Each of these clear days of scattered apple and white pear tree blossom moved inexorably towards the first day when they set out without books and came home in the evening showing the pink or blue papers they had tested themselves against in the examination hall.

‘How do you think you did?’ Moran was waiting anxiously to ask each evening.

‘We don’t know, Daddy. The nun thinks we didn’t do too bad.’

‘Never mind. We’ll always have enough to eat here anyhow,’ he said, feeling vulnerable in the face of the power that rested in the hands of the outside.

Then, suddenly, the exams were over. They could put their books away. But, instead of the freedom and ease they had longed for, all they felt was emptiness where once all was tension and work. They had to pass idle days of waiting that stretched ahead to an eternity of weeks in August.

‘You don’t have to worry about anything,’ Moran said constantly. ‘You don’t have to worry about a single thing.’

In early July the waiting was broken by the excitement of Maggie coming home for the first time since she had left for London. She was coming home for three whole weeks and by the time she left for London again the exam results would be nearly due.

Rose had already started to paint the main room of the house during the first exam. The freed girls helped her finish it, scrub tables and chairs. The old furniture was left outside in the sun to air. They scrubbed white the boards of the floor and the old brown flagstones of the hallway took on a damp glow. Michael’s front garden was beautiful with stock, beds of sweet william and marigolds that took greedily the sun from the other flowers – pansies, roses and lilies. Moran washed and polished the car, even cleared rusted machinery from around the house. He was more excited than anyone else and continually cracked jokes.

On the arrival day he considered going to meet Maggie in Carrick but he was afraid that he might miss her and decided to go to Boyle. He left alone before the train reached Carrick. Against Rose’s chidings he went in his old working clothes as if, perversely, to deny that the day was special in any way. ‘She’ll have to take me as she finds me. She’s back in the country now.’ After he left everyone was glued to the clock.

‘The train is coming into Carrick!’

The waiting silence was broken by, ‘I’d say the train is leaving Carrick now,’ and they all went to the fields behind the house to catch a glimpse of the train as it passed. They heard the diesel engine, the quick rattle of the wheels on rails and then the caterpillar of carriages that rose above the stone walls, the small windows flashing in the sun as they were quickly drawn across their view and gone. Then they all moved to the front of the house to watch the road and wait.

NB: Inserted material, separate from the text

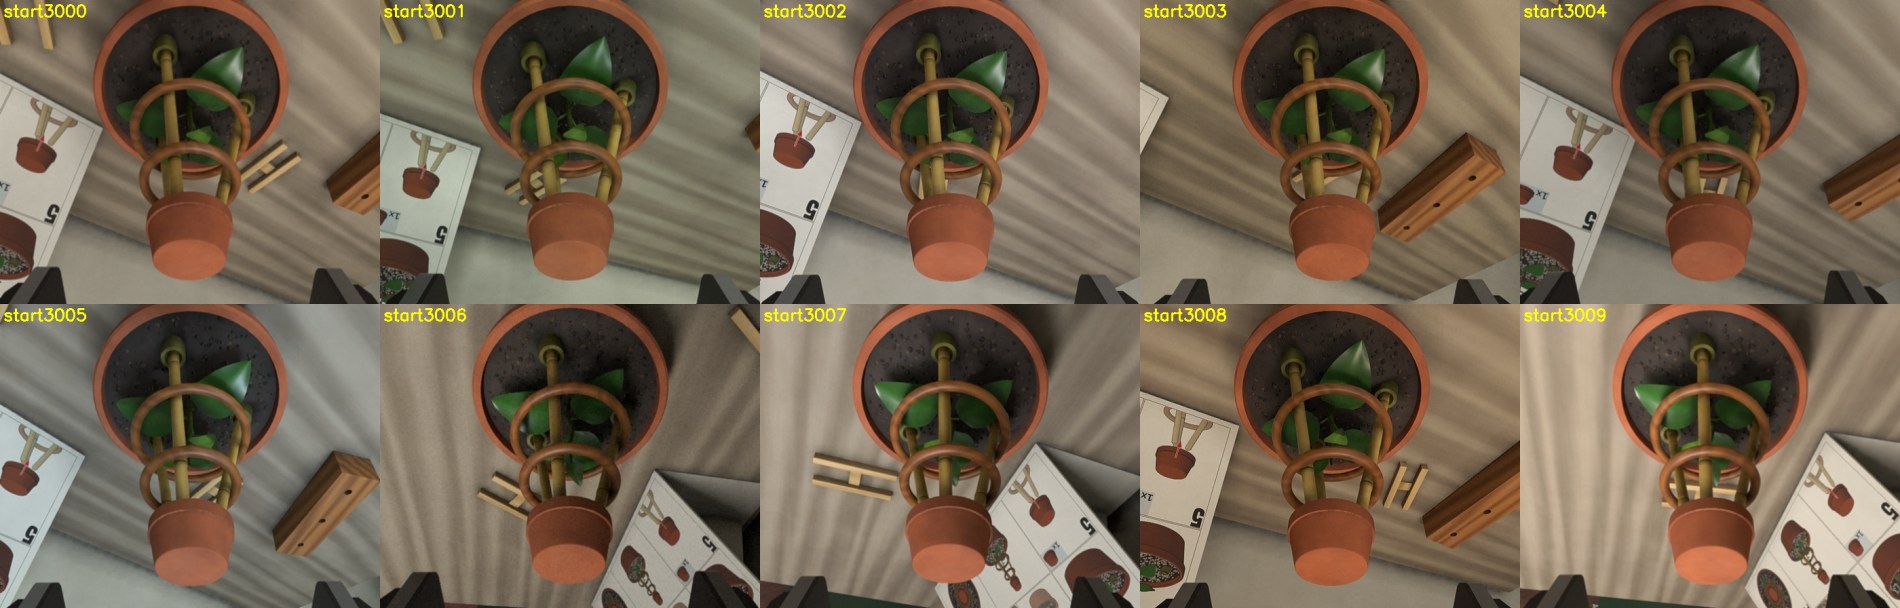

They were so intent on watching every car that they failed to pick up Moran’s until it was turning slowly in the gate under the yew tree. Moran looked stern and self-conscious as he drove up the short avenue. Maggie burst into tears at the sight of the house and the small familiar crowd waiting for her outside the wooden gate of the garden. Everyone embraced blindly and kissed one by one.

‘You are such a handsome one now,’ Rose looked her up and down with pleasure.

‘What do you think of an old fellow like myself turning up to meet such a grand lassie?’

Rose laughed and there was a general scramble to carry the baggage into the house.

In the house Maggie unpacked the presents she brought: a brilliant red woollen scarf for Rose, a brown V-necked pullover for Moran; Sheila and Mona were handed silken headscarves and Michael a saffron tie to go with his hair. She also brought him seeds with pictures of the flowers on the packets.

‘Do you think they will grow here?’ he asked, impressed that they had come all the way from London.

A big box of soft-centred chocolates was handed round. Tea was made. She was the centre of the table. They asked her greedily about London.

‘What’s Luke like now?’ Sheila burst out.

Silence fell at once. Everyone looked towards Moran who held his own pained silence.

‘He’s just the same,’ Maggie said and continued on about the nurses’ home while Sheila bit her tongue.

Such was the excitement and focus on Maggie that in spite of Rose’s care to draw him into the conversation Moran began to feel out of it and grew bored.